Be advised, we have an active shooter incident taking place at the corner of Juniper and Montfort. All sworn members are to report to the Command Post at 320 Juniper, the Pizza Heaven parking lot, and await further instructions. All responding members are to ensure they have their body armor. This is an active shooter situation. I repeat, all sworn members are to report—

Hugh didn’t hear the rest of the announcement. He was already running out the door.


LOUIE WAS WRITING DOWN NOTES in Joy Perry’s file when Harriet came back into the procedure room. She had settled the patient in recovery and had moved the products of conception to the lab room, where she would do a second review. Now she started stripping the paper from the examination table, getting it ready for the next patient. You could never say that their nurses didn’t work their asses off, that’s for sure. “You got any Halloween candy?”

Harriet laughed. “If you keep taking my stash there won’t be any by the time it’s Hallo—”

Whatever she said faded away as a rain of bullets exploded outside the procedure room.

Louie grabbed Harriet and pulled her down to the floor behind the examination table. He put his finger to his lips, for silence. He should have closed the door. Why hadn’t he closed the door?

He knew, right away, what was happening. This was the nightmare that he couldn’t remember when he woke up in a cold sweat; this was the bogeyman, all grown up; this was the other shoe dropping. It was not that he had obsessed about violence as an abortion provider, but he had been aware of the possibility. He had had colleagues who were hurt. Louie couldn’t let himself worry over what might happen to him if he was going to keep doing his job. He knew abortion doctors who wore masks to work to conceal their identities; he had never wanted to be one of those people. What he did was honorable and just. What he did was human. He wasn’t going to hide.

It was not that he had na?vely believed this day might not come. In 1993, an arsonist had burned down the Center, and Vonita had had to rebuild. In 1998, after the abortion clinic in Birmingham was bombed by Eric Rudolph, Louie had gone to offer his support. He remembered the ATF mapping out the trajectory of the bomb, which had been full of nails: pink string, pulled tight from where the bomb had been placed to every chair in the waiting room and the receptionist’s desk, a spider’s web of intended damage. And yet he had listened to the phone ring as new appointments were made and had watched women march right past news trucks to have their abortions. After that, Vonita had contemplated putting bulletproof glass around the reception desk, like her husband had told her to do, but if the patients were strong enough to push past the protesters who told them they were going to hell, shouldn’t the staff be brave enough to meet them face-to-face?

Now, Louie was shaking, hard. He tried to hear where the shots were being fired—if they were getting closer—but there was a strange distortion in the sound. It wasn’t, he thought, like the movies made it out to be. On the heels of that: this was a fact he wished he had never had to learn.

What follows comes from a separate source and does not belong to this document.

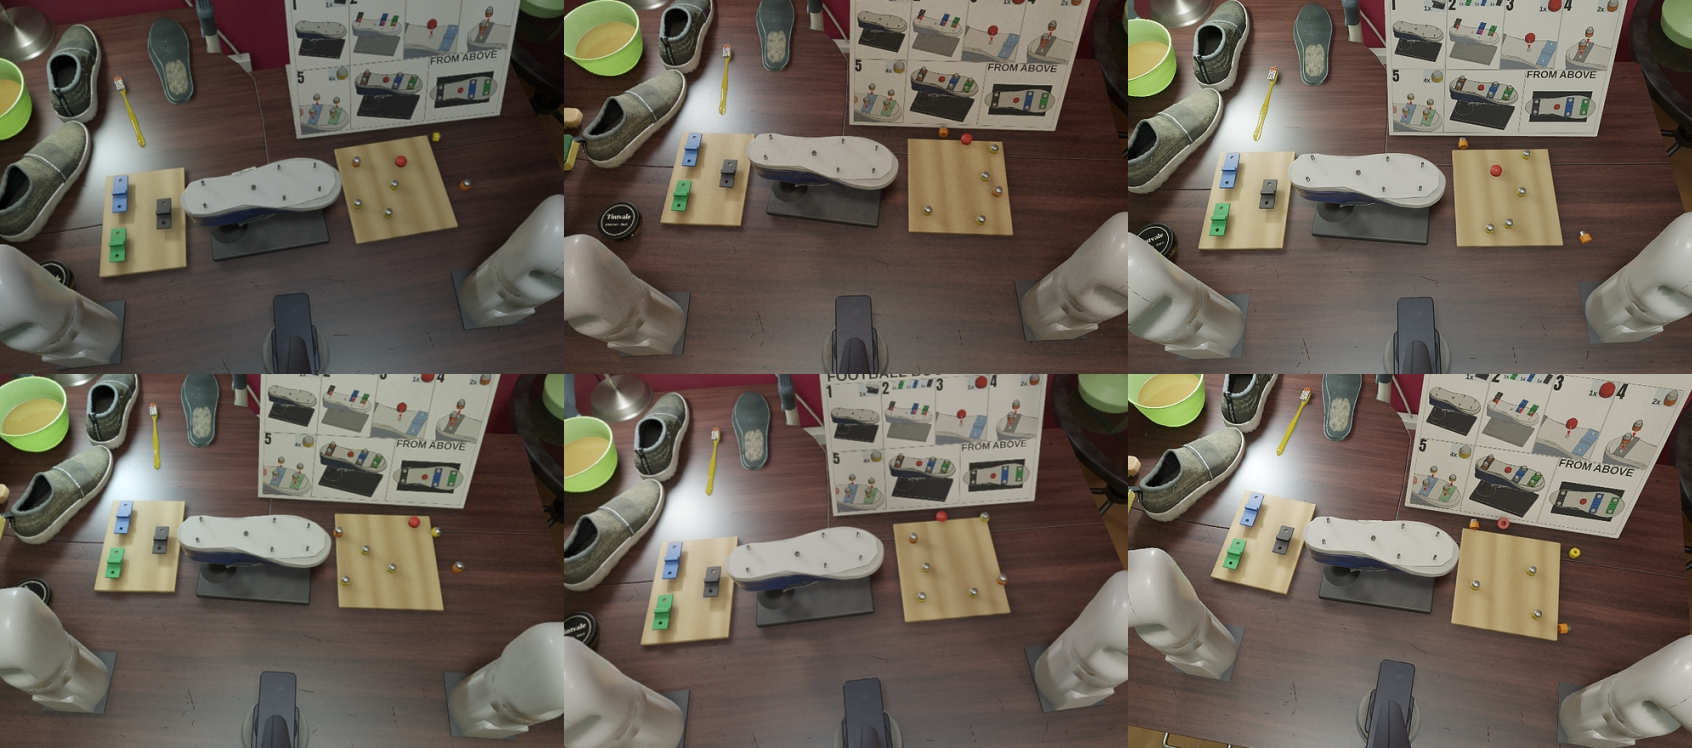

On his first day at the Center, Louie had arrived early. He walked across the parking lot, where he ran into a little old lady carrying a chair. May I? he asked, taking it from her. She thanked him, and a few hundred feet later said that this was her spot. Louie unfolded the chair and realized he was smack in the center of a group of protesters. He walked away and ducked into Lenny’s Sub Shop across the street, where he ordered a chicken salad sandwich and a Diet Coke and sat at the counter. A few minutes later he realized that someone was standing at the window taking his picture—the old lady he’d helped. Do you know her? the waitress asked, and Louie said no, he had never been in Mississippi before today, but that he worked across the street at the Center. The waitress rapped on the window. If you ain’t buying anything, stop loitering, she said. She turned to Louie. Those people need to mind their own business, she said.

When Louie finished his sandwich, the old lady was waiting for him. She followed him across the street, shouting the whole time. You should be ashamed of yourself. You’re not a real doctor. You’re a butcher.